Chengdu has thousands of years of history and has always been an important economic and cultural centre in west China. And there are plenty of beautiful and interesting places in and around the city. It is more interesting than Shanghai or Hong Kong - the kind of places westerners always want to see for some reasons, and is definitely worth a trip on its own.

It is one of my top 3 favourite cities in China.
I'm sure if you pull out a smartphone you can find options, but I don't like to do that just for lunch. You have to admit the density of non-Sichuan option is very limited compared to a coastal city. In most of the city, even the touristy areas, over 90% of the food is Sichuan. I was walking down one of the large major avenues near the Big Little Alley (or something like that) for fifteen minutes and the only non-spicy and non-greasy food I could find is Starbucks. Subway is not that common in China and I didn't want fried chicken or burgers.

I guess I was disappointed in Chengdu because so many people oversold it as a beautiful, cultured city with the amenities of Shanghai but with none of the crowd and pollution. Most of the city in fact looks just like any other Chinese city, and the only "culture" that I see the locals engage in is Mah Jong.
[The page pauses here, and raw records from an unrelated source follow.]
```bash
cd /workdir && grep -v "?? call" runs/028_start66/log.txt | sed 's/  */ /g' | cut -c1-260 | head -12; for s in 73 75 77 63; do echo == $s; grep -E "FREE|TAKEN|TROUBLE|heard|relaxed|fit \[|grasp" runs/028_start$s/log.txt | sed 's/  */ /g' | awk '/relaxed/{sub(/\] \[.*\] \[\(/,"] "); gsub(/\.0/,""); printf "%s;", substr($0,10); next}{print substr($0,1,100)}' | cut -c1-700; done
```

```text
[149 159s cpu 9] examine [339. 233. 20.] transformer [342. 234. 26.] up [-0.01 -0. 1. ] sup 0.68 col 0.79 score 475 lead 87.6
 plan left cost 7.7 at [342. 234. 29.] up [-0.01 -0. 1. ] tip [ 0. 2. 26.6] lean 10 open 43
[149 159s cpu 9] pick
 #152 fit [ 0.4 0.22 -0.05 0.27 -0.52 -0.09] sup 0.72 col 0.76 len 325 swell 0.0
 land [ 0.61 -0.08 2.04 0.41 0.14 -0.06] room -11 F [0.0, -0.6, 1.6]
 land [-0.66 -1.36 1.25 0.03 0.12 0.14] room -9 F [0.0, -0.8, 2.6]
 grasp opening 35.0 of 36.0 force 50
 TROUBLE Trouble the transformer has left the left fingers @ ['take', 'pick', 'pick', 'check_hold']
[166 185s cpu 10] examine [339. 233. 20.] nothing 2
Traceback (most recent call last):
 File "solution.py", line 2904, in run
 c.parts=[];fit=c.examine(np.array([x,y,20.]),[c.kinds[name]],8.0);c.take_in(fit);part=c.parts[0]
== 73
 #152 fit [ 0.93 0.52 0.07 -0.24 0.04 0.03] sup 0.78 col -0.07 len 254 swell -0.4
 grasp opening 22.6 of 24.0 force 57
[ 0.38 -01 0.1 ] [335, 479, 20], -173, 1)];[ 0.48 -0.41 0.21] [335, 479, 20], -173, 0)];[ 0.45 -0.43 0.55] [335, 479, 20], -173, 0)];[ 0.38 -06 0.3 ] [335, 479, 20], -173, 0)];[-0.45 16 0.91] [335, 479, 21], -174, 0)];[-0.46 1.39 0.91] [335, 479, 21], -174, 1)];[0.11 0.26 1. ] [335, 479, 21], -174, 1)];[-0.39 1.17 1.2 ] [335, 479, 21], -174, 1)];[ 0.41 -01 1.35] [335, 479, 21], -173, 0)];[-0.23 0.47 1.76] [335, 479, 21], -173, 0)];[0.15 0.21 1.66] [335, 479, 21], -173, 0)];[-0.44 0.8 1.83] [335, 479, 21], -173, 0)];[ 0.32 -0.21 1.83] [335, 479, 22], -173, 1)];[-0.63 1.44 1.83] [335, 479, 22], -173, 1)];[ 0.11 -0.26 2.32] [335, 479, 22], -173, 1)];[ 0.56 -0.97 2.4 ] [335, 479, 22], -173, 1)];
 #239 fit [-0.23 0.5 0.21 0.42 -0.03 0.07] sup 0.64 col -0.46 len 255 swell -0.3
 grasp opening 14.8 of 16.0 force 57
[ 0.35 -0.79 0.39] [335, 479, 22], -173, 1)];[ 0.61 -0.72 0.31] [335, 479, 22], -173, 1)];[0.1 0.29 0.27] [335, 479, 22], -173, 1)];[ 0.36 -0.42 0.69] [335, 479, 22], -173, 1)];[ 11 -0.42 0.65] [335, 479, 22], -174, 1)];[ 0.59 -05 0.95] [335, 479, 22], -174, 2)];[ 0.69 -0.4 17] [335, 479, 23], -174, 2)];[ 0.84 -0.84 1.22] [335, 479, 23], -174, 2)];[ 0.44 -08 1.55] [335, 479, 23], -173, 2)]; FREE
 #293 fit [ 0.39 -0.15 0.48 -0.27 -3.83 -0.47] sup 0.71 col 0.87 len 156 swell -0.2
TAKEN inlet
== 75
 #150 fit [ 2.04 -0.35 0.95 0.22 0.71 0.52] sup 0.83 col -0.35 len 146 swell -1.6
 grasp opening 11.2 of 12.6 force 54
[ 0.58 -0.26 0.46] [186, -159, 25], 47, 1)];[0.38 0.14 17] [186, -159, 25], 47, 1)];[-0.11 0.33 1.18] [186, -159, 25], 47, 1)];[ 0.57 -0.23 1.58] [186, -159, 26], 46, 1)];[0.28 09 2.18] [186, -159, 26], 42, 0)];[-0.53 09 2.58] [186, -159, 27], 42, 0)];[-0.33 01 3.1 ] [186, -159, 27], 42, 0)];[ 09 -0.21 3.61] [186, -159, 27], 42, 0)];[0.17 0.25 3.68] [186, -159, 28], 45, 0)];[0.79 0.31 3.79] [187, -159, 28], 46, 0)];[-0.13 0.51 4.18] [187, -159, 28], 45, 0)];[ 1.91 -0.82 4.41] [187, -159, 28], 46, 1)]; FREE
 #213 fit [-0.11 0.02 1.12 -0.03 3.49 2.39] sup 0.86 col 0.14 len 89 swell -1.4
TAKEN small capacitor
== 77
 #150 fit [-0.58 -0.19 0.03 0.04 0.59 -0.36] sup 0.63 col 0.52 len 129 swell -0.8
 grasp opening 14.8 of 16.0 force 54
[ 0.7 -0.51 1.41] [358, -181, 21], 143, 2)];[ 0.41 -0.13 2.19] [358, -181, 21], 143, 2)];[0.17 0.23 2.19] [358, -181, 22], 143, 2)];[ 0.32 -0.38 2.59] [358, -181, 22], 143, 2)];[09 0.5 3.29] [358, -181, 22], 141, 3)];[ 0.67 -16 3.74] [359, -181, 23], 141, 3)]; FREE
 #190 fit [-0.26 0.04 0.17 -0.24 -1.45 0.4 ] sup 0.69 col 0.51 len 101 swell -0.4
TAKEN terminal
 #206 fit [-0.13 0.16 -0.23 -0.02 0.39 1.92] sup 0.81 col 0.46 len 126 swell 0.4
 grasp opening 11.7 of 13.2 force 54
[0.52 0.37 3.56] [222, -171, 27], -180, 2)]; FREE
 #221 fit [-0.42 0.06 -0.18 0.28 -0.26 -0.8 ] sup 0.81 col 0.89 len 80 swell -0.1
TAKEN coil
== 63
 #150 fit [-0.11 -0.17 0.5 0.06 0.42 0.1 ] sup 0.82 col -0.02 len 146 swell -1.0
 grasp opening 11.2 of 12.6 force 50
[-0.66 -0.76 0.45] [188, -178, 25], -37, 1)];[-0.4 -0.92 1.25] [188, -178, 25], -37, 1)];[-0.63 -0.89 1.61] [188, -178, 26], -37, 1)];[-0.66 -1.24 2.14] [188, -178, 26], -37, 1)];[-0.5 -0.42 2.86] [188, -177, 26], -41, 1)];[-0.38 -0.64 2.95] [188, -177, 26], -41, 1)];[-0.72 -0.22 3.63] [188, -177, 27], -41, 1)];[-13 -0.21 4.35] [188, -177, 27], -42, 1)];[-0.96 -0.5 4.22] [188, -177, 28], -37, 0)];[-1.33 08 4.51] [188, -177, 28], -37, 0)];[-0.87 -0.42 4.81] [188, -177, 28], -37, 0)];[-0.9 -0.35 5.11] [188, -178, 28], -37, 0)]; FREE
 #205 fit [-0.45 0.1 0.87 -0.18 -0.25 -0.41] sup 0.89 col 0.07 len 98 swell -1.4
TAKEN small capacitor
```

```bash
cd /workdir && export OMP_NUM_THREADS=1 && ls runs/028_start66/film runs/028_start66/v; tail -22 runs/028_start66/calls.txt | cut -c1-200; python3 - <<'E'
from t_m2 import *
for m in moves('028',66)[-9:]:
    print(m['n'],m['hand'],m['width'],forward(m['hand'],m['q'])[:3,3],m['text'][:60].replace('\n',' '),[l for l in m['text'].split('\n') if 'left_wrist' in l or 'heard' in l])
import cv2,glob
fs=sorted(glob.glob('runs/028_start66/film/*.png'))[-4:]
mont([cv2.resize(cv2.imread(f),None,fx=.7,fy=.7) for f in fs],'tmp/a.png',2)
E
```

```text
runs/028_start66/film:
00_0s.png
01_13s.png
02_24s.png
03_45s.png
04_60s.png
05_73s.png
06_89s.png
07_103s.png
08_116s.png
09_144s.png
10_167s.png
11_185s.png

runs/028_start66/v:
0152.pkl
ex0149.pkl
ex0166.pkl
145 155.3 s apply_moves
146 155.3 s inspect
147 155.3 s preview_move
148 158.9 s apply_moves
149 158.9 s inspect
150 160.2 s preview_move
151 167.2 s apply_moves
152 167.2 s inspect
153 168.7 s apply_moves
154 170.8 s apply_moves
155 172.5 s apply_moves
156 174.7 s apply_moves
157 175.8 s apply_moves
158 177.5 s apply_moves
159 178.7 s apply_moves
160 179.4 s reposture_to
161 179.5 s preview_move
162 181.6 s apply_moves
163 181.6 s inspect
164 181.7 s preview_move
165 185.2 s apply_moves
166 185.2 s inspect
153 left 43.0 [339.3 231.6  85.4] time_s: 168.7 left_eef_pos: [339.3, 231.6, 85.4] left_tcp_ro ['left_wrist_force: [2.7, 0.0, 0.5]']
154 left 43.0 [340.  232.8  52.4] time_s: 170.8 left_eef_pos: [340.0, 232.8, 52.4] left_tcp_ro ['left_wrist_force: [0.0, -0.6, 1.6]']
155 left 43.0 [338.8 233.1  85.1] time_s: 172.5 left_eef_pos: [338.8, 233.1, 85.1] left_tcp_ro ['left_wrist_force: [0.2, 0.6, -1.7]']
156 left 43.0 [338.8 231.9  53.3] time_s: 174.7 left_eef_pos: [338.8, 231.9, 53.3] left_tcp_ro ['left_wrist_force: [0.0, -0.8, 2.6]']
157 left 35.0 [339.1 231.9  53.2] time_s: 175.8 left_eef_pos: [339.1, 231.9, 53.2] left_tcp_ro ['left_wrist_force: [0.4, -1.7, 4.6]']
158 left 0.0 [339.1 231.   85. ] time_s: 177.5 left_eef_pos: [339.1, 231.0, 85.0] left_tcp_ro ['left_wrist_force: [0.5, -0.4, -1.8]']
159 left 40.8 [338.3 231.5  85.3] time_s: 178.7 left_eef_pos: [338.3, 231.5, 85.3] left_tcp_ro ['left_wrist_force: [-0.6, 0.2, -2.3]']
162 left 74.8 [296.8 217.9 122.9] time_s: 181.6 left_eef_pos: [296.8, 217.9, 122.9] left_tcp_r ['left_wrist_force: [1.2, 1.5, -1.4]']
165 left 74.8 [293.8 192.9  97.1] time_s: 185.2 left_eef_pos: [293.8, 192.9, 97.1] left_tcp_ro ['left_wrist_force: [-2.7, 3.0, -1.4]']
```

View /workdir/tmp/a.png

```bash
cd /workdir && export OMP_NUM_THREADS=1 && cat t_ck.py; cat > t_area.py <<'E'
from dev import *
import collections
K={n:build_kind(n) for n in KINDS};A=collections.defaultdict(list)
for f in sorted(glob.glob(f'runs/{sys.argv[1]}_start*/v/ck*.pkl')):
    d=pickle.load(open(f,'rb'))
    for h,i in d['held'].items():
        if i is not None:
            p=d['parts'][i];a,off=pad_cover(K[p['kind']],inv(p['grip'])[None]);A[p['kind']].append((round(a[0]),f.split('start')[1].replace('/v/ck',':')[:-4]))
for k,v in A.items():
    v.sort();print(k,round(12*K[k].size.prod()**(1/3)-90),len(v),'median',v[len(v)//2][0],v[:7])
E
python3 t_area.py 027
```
No one was playing Go or Chinese Chess or practicing calligraphy in the parks. Most of the teahouses that Betta mentioned are just normal looking establishments with cheap chairs and tables.
The Jinsha museum is the only cultural amenity that a foreigner can easily appreciate.
The city itself does not seem that attractive. The nicer, touristy parts seem too new and artificial, like other cities in China - the surrounding area does have nice scenery though.
I wouldn't recommend it to an oversea visitor for a first visit in China.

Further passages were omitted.